Last year, Tashkent declined to join a new NATO-style rapid reaction force set up by the Collective Security Treaty Organization, a Moscow-led military alliance among former Soviet republics. Media reports suggested that Karimov was irked by Russian plans to build a second military base in Kyrgyzstan near Uzbekistan’s eastern border.

In the wake of this month's Kyrgyz revolution, Russian government officials have lobbied for the closing of the U.S. air base in Manas, near the Kyrgyz capital, Bishkek. Analysts have suggested that Kurmanbek Bakiyev, Kyrgyzstan's ousted president, lost Kremlin support last year after prolonging the rental agreement for the United States in Manas despite his earlier promises to close it.

Uzbek state-controlled media were largely silent as the revolt unfolded in Kyrgyzstan on April 6.

Russia was the first country to recognize the new Kyrgyz leadership immediately following Bakiyev's ouster on April 8.

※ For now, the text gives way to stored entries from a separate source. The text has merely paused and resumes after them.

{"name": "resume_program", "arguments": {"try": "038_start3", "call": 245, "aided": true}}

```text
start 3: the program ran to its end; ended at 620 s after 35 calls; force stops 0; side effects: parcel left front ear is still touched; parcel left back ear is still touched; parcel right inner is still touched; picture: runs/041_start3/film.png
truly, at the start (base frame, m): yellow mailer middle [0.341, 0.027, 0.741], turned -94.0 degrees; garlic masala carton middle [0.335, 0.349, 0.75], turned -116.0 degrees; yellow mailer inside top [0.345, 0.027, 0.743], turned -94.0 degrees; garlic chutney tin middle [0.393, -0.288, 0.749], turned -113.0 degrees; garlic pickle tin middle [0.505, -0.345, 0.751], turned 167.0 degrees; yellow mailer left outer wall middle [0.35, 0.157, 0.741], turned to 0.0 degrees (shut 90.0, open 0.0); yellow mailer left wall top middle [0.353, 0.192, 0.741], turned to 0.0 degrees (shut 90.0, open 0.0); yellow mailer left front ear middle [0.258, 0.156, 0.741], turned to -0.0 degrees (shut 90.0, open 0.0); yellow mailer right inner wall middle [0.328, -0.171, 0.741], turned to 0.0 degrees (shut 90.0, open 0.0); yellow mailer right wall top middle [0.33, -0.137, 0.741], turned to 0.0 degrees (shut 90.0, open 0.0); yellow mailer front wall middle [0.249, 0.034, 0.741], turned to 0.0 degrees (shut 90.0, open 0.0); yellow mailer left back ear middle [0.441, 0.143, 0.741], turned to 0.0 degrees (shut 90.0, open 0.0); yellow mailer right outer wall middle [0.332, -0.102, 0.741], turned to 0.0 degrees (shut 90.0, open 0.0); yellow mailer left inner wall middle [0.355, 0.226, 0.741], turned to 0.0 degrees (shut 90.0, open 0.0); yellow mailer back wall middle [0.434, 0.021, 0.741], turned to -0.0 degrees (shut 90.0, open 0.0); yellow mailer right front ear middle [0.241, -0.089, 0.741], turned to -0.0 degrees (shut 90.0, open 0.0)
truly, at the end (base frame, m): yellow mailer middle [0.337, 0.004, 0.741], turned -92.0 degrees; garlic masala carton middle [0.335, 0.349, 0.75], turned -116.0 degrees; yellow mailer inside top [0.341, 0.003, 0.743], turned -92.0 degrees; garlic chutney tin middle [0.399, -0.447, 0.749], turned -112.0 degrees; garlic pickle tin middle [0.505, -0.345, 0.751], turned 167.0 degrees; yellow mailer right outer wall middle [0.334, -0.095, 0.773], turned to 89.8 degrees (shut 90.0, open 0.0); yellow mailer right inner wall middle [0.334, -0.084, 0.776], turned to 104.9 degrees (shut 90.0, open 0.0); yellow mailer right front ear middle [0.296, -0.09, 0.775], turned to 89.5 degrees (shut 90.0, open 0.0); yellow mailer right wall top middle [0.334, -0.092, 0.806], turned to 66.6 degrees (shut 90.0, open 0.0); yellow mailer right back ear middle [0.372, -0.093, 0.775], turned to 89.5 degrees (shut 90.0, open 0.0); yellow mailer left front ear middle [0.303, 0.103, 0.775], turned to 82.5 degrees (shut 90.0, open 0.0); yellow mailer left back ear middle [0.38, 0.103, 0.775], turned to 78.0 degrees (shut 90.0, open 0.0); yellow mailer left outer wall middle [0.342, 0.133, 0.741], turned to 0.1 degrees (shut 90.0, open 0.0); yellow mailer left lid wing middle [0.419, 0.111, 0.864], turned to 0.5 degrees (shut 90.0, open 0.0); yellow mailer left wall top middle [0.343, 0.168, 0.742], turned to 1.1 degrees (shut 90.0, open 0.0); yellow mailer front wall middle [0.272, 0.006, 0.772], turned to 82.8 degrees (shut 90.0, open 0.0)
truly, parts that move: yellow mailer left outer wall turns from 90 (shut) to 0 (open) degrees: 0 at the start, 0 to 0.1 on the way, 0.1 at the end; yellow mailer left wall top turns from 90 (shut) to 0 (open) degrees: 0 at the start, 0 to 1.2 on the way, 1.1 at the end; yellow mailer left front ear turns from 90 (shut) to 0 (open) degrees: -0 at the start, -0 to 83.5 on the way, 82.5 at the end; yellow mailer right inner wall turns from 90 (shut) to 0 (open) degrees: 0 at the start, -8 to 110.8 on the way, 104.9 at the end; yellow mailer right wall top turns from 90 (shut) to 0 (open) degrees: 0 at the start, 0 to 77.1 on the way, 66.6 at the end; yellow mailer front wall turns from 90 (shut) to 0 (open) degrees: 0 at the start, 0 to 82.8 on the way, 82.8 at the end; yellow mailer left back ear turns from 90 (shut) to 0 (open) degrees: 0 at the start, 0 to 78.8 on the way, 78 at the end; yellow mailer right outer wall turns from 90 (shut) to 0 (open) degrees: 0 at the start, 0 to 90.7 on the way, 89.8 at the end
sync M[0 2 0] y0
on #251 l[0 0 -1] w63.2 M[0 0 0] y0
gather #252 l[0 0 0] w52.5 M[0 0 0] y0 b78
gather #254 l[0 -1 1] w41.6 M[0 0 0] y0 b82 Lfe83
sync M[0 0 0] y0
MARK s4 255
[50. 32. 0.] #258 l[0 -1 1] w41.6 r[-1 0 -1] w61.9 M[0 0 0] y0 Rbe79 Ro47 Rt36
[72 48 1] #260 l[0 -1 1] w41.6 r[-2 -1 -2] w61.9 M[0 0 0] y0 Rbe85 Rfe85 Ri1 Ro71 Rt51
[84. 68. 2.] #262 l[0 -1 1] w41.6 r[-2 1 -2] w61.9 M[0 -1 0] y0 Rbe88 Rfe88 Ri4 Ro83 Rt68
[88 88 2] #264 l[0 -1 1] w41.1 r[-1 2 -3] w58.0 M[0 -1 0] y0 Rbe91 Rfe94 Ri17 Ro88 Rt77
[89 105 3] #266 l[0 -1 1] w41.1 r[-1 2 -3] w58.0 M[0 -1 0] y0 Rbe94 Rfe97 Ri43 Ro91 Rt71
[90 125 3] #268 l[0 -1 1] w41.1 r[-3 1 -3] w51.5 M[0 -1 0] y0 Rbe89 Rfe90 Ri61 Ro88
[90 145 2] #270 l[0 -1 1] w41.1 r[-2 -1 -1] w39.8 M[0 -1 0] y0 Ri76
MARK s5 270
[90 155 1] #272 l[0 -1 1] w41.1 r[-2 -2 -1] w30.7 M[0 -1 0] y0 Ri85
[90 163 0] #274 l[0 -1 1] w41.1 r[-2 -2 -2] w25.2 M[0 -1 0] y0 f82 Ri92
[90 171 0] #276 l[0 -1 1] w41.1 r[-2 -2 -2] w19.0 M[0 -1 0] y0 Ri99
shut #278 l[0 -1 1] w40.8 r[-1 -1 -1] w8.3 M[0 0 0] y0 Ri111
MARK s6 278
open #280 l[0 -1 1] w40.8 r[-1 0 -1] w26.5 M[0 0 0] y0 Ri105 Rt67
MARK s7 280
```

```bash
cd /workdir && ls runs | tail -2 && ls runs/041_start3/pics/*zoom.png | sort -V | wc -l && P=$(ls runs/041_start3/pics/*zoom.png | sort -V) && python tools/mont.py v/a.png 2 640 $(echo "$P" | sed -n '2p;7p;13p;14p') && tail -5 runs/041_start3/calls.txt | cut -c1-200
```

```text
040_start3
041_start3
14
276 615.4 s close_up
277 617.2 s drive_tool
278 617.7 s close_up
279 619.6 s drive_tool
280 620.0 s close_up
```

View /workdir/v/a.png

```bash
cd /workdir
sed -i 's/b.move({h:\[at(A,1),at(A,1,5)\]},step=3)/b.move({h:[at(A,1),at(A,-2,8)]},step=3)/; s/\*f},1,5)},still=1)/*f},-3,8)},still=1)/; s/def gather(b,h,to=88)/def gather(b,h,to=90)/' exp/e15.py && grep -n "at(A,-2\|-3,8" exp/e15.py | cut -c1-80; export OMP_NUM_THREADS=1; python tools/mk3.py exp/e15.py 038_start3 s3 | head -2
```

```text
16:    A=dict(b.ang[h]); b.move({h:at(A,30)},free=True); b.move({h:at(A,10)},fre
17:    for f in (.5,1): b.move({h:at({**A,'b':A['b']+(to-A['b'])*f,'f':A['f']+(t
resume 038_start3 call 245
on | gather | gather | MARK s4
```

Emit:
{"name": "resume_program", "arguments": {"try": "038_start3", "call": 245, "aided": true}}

Four protesters gathered at Moscow's Novokuznyetskaya metro station on Monday to demand that Karimov be ousted like Bakiyev. They held signs reading, "Bakiyev Today, Karimov Tomorrow" and "No to Repression in Uzbekistan."

But Karimov need not fear that Moscow will turn against the entrenched leader, said Azhdar Kurtov, an analyst with the Russian Institute of Strategic Studies.

"Uzbekistan wants Moscow to support its position. That will be the most important point on Karimov's agenda," Kurtov added.

He said the Uzbek government has long sparred with Bakiyev over controversial hydropower projects in Kyrgyzstan. Downstream Uzbekistan, as well as Turkmenistan and Kazakhstan, are concerned that the planned dams will block water that they need for irrigation during the summer.

Moscow has angered Tashkent by promising financial aid to help construct the Kambarata dam on the Naryn River.